Arab foreign ministers to discuss Israeli settlements



“The international momentum does not seem to be affecting the Israeli position and maybe will not, so we will meet to decide what is to be done,” Moussa told a news conference. “It is now clear that the settlements issue will destroy any hope of peace and will break the course of Annapolis.”

Israeli officials have said Israel would allow construction within built up areas of existing Jewish settlements in the occupied West Bank, but would not expand beyond those areas — a position that could widen the rift in US-backed peace talks launched in Annapolis, Maryland, last month.

The Palestinians say the negotiations, the first in seven years, hinge on Israel committing to halt all settlement activity, including so-called natural growth, as called for under the long-stalled road map peace plan.

It was not immediately clear when or where the meeting will be held, but Moussa told the news conference: “We will have this meeting in a very short period of time.” The call for the meeting came from Saudi Arabia and Egypt, Moussa said, adding it will also discuss Lebanon.

“The Lebanese crisis is an Arab responsibility and we are holding talks not only with Lebanese officials but also with others,” he said. Hesham Youssef, Moussa’s chief of staff, told Reuters he was going to visit Lebanon in the near future. “The timing will be decided in a few days,” he said.

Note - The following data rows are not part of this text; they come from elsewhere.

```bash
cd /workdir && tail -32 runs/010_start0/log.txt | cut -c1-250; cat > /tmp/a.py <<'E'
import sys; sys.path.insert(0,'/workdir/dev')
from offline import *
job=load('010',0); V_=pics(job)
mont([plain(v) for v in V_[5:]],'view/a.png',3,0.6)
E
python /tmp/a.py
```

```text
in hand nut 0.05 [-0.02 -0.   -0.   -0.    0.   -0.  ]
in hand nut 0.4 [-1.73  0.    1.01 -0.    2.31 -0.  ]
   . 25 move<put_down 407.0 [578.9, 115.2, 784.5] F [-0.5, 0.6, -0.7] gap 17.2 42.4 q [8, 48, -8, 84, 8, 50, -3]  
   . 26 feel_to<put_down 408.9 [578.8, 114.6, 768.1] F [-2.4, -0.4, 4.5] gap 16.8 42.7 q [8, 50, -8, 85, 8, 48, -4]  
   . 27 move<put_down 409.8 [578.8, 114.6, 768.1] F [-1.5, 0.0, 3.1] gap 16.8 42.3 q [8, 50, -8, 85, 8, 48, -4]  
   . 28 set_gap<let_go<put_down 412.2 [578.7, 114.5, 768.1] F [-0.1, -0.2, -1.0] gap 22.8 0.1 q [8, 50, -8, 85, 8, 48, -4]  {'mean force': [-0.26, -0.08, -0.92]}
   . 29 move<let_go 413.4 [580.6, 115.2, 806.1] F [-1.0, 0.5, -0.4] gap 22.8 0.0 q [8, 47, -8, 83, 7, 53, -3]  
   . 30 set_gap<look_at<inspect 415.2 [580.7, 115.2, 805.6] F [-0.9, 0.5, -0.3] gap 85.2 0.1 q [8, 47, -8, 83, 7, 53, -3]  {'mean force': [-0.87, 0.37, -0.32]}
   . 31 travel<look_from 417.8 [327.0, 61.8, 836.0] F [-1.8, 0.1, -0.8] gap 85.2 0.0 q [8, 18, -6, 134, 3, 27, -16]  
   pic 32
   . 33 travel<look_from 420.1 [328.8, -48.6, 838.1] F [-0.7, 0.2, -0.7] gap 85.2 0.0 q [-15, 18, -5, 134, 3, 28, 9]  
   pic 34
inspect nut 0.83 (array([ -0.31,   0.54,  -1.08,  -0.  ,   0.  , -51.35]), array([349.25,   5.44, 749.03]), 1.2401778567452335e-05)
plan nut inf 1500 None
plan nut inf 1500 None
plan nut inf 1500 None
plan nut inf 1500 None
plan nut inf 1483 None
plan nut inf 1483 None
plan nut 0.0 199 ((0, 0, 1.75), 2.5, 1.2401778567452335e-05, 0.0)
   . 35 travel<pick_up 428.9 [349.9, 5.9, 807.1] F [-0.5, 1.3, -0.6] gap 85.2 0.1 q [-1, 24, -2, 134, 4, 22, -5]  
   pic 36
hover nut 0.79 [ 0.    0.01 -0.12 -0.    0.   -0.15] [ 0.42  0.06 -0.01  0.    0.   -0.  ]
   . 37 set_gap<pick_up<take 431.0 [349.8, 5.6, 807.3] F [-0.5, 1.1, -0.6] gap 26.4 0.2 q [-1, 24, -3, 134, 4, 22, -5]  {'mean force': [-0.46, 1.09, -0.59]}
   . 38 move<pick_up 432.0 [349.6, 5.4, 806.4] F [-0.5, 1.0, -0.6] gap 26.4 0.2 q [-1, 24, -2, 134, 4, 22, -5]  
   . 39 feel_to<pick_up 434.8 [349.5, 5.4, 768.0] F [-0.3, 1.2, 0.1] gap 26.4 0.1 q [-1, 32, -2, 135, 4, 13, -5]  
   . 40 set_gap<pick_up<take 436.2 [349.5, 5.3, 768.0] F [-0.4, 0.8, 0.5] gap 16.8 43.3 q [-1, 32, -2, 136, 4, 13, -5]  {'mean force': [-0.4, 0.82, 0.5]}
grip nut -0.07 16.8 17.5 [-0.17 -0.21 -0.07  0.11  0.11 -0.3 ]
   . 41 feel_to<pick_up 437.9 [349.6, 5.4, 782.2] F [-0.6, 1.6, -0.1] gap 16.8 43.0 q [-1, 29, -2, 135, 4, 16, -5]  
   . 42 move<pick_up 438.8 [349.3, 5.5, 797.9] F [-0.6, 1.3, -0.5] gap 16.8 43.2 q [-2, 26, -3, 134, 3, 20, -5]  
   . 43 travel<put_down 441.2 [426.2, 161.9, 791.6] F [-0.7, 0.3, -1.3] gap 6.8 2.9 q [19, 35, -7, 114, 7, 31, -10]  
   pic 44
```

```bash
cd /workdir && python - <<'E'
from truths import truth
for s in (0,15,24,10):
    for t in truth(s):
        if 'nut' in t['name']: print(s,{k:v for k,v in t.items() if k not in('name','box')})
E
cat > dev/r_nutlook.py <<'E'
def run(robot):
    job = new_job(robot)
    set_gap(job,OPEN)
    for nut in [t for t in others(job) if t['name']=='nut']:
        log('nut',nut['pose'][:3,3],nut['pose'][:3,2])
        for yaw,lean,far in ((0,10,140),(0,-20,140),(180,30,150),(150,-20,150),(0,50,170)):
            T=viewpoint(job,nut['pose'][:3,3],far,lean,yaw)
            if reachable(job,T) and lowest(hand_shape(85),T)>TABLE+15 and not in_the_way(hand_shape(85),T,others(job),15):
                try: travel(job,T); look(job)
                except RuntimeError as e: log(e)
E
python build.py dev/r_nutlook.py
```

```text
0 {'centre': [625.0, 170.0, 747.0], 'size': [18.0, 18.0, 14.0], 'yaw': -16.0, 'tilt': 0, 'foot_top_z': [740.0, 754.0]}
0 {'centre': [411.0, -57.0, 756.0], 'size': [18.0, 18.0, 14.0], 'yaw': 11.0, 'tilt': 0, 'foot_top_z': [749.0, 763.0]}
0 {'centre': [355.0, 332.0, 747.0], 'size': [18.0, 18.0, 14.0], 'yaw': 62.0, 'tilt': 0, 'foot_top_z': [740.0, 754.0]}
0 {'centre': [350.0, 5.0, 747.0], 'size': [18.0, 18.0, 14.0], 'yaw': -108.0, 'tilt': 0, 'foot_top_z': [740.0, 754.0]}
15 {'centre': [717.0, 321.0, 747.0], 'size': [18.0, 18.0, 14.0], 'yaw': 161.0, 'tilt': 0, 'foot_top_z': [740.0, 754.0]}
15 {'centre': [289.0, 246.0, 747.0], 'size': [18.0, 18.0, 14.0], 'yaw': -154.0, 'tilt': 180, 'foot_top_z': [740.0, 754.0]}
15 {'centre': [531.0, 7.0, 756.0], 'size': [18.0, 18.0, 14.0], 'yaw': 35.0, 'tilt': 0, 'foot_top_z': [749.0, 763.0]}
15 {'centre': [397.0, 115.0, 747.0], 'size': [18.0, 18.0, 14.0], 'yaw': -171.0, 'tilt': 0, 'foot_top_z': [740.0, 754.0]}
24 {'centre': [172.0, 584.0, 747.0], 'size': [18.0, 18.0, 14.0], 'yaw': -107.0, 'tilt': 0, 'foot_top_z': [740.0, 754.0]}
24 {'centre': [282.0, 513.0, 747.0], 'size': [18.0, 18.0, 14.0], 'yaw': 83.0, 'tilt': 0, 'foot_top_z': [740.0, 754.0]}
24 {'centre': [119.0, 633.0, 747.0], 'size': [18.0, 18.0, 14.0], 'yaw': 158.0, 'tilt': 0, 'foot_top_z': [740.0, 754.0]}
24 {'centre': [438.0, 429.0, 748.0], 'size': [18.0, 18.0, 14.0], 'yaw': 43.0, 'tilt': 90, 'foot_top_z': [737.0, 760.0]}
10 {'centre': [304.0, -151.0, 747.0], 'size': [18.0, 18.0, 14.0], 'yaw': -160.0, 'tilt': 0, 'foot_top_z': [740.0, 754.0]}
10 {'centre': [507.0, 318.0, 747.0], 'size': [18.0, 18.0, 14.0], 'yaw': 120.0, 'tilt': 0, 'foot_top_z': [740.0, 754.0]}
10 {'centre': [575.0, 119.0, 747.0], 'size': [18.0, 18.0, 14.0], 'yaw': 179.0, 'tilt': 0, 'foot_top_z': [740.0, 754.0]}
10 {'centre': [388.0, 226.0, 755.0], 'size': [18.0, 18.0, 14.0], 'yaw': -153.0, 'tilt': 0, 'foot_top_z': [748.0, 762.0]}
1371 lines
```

The top Palestinian security official, meanwhile, said his government was dismantling armed groups, including those connected to President Mahmoud Abbas’ Fatah party. “There is no Al-Aqsa Martyrs Brigades any more,” Interior Minister Abdel-Razak Al-Yahya told Voice of Palestine radio, referring to the group linked to Fatah.

Yahya vowed to exert broader security control a day after Palestinian fighters killed two off-duty Israeli soldiers who were hiking near the West Bank city of Hebron. Two fighters were also killed in the gunbattle.

Israel arrested at least five Palestinians in the Hebron area following the shooting, the army said.

Palestinian security officials said Abbas’ security crackdown in the Israeli-occupied West Bank was focusing largely on Hamas members, who seized control of the Gaza Strip in June after routing Abbas’ forces there.

The officials said the Al-Aqsa Martyrs Brigades largely agreed to go along with the government’s security plan in the West Bank without putting up a fight.

Israeli officials and some Al-Aqsa units, however, say the group remains active.

Abbas and Israeli Prime Minister Ehud Olmert agreed in Annapolis to launch negotiations with the goal of reaching a statehood agreement by the end of 2008. But Israel has said it will not implement any agreement until the Palestinians meet their obligations under the road map to rein in fighters in both the West Bank, where Fatah still holds sway, as well as Hamas-controlled Gaza.

Tensions between the factions remain high, particularly in the Gaza Strip, where Hamas barred Abbas’ supporters from holding an anniversary rally for Fatah on Tuesday. Fahmi Al-Zarir, Fatah spokesman in the West Bank, said Fatah would defy the ban. Yahya said Abbas’ Western-backed government was “working to dismantle” other armed groups besides Al-Aqsa, although he did not spell out how that would be accomplished.

“We wish they (other groups) will respond positively and follow Al-Aqsa’s example,” Yahya said.

He stopped short of threatening to deploy his forces against those who resist the clampdown, but said: “We will impose law and order.”

Western diplomats say Abbas forces have taken serious steps in parts of the West Bank to impose law and order, and to crack down on Hamas fighters. But the diplomats questioned the government’s ability to disarm Fatah militias on a larger scale, noting Al-Aqsa’s decentralized command structure.